За глухим забором, за плотно закрытыми ставнями в доме Глотова ничего не знали о событиях минувшей ночи. Утром, как обычно, Марина разбирала на пианино новую пьесу, а Фирс Нилыч сидел у окна, подперев волосатым кулаком крупную голову. Он смирился и теперь часто приходил наверх послушать музыкальные упражнения дочери. Но на этот раз он не смотрел на ее тонкие пальцы, бегающие по клавишам. Он с удивлением глядел в окно на непривычно чистое небо над заводом, и удивление его все больше росло. С той стороны, куда он смотрел, не доносилось ни одного звука. Завод, к шуму которого он привык, как к собственному голосу, казалось, вымер. Ни одна струйка дыма не поднималась над закопченными трубами. Морозный белесый туман медленно таял, и все ярче проступала синева на высоком небе.
Не было видно и маленьких крикливых паровозов, за торопливыми пробегами которых любил наблюдать Фирс Нилыч. Панорама завода с дымом, стуком, паровозными свистками действовала на него успокаивающе даже после тяжелых разговоров с дочерью. Все говорило о том, что до тех пор, пока будут дымить трубы и пробегать паровозы, будут и люди, которым нужны сапоги, хлеб и водка. Они будут приходить, кланяться и выпрашивать, а потом отдавать заработанные рубли в счет старых долгов, чтобы тут же делать новые.
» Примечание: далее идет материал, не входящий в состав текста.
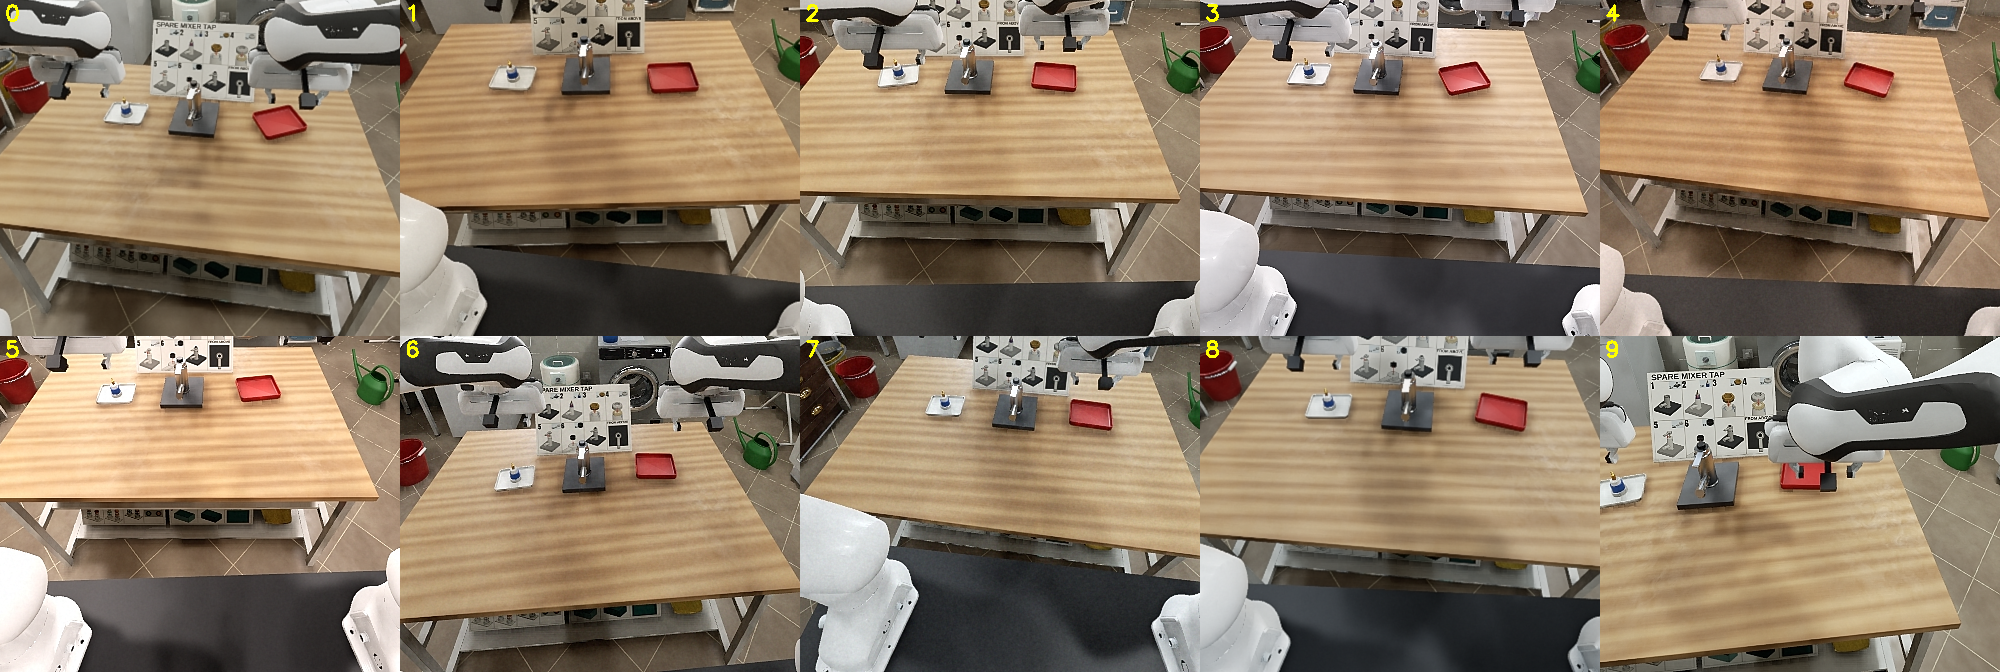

И вот на тебе! Ни дыма, ни движения. Тишина. Зловещая непонятная тишина. У Фирса Нилыча нехорошо засосало под ложечкой.
— Погоди, Марина, — сказал он и тяжело поднялся со стула. «Нешто праздник какой, — подумал он и направился в угловую комнату, где у него хранились разные жития и Евангелие. — О-хо-хо, вот так и бога забудешь».
Никакого праздника на этот день не приходилось, и Фирс Нилыч встревожился еще больше. Он решил спуститься вниз, заглянуть в пекарню, парикмахерскую и лично убедиться, что все в порядке и жизнь идет своим чередом, как и установлено господом богом. Но не успел он дойти до двери, как перед ним выросла фигура Ивана Краюхина.
— Извините, дяденька Фирс, побеспокоить пришлось, — мягко проговорил Иван, стараясь согнать с полных красивых губ радостную улыбку.
«Барашком каким прикидывается», — сердито подумал Фирс Нилыч, впиваясь в парня недобро прищуренными глазами.
— Я мимоходом забежал, дяденька Фирс, — продолжал Иван, не вынимая рук из карманов полушубка. — Просьба у меня к вам.
Иван замолчал и покосился в сторону Марины, которая сидела вполоборота к нему и прислушивалась к разговору. Он говорил просительно, даже робко, но именно в этом Фирс Нилыч и чувствовал какой-то подвох.